Tens of millions of dollars in government funding for Georgia health care faces a dangerous deadline in less than two weeks.
And while experts believe that much of the funding, if not all, will be renewed by Oct. 1 or afterward, there are no guarantees, with a fractious Washington dealing with the bitter aftermath of votes to repeal the Affordable Care Act.
The money at risk includes funding for a popular children’s health insurance; Medicaid funds for hospitals that deliver a high level of indigent care; and financial support for community health centers.
And there’s about $10 million at risk for rural hospitals in Georgia that have a low number of Medicare patients.
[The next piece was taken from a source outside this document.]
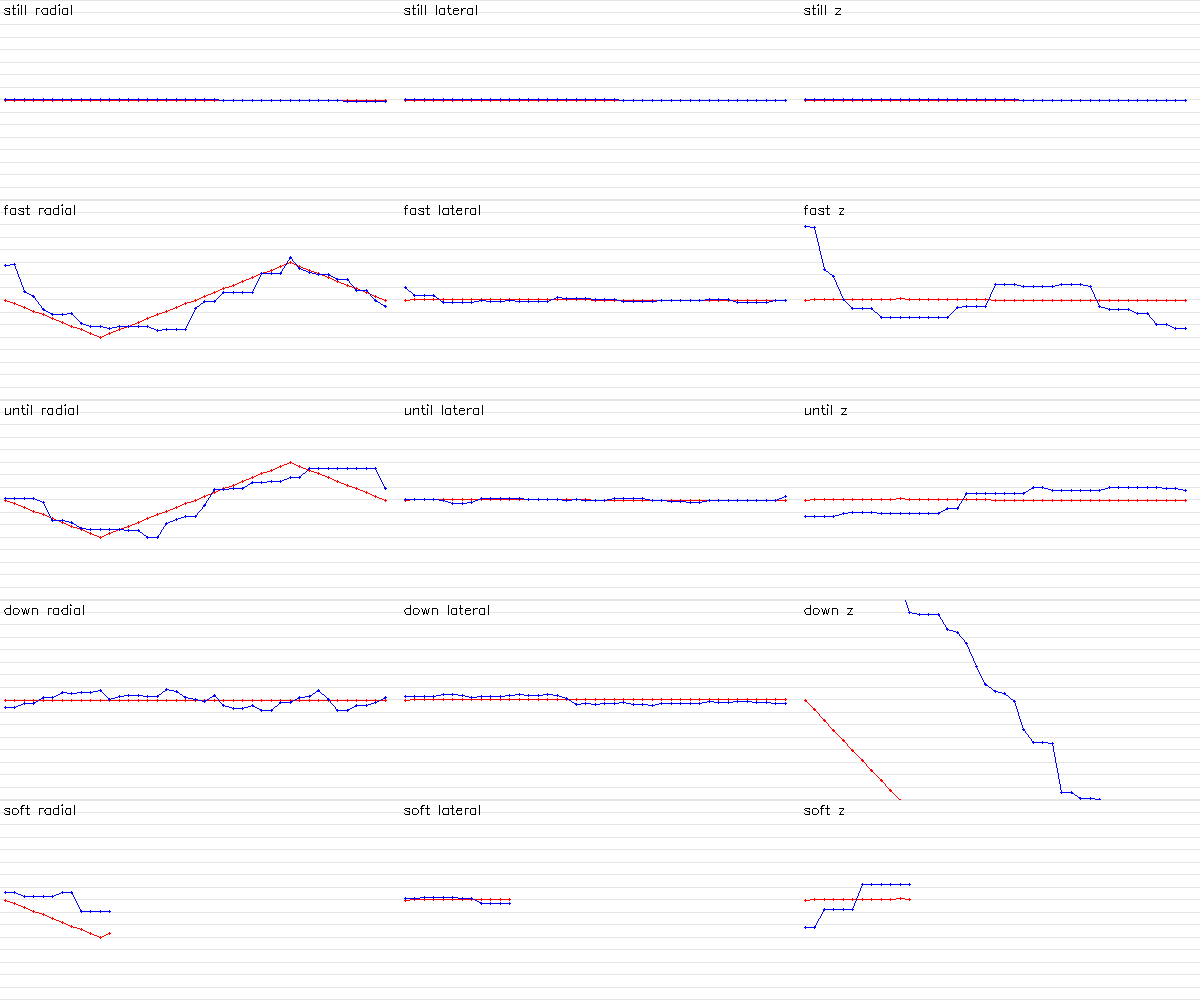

Perhaps the most visible of the four programs is the Children’s Health Insurance Program (CHIP), known as PeachCare in Georgia. It covers about 130,000 Georgia children whose parents’ incomes are too high to qualify for Medicaid. Nationwide, about 9 million kids are covered by CHIP.
The program has support on both sides of the aisle, and the Senate Finance Committee agreed this month to a five-year funding extension for it.
“Congress needs to act quickly to extend the funding for CHIP,” said Sen. Orrin Hatch, a Republican from Utah.
Politico reported that for months, the Obamacare repeal debate sidelined work on extending federal funding for CHIP. States have repeatedly warned lawmakers that they may have to freeze enrollment or send termination notices to enrollees if funding is not renewed by the end of this month.
Georgia, though, has enough CHIP funding to last into 2018, even if Congress does not act to extend funds by Oct. 1, industry officials say.
Lifeline hospitals face cuts
Another big chunk of money involves Medicaid “disproportionate share’’ (DSH) funding being cut by $43 billion between fiscal 2018 and fiscal 2025. Under the ACA, these cuts for facilities serving a large number of Medicaid and uninsured patients were supposed to be offset by expanded health coverage and the creation of more paying patients. But for many reasons, that has not always worked out as envisioned, especially in states, such as Georgia, that have not expanded their Medicaid programs under the ACA.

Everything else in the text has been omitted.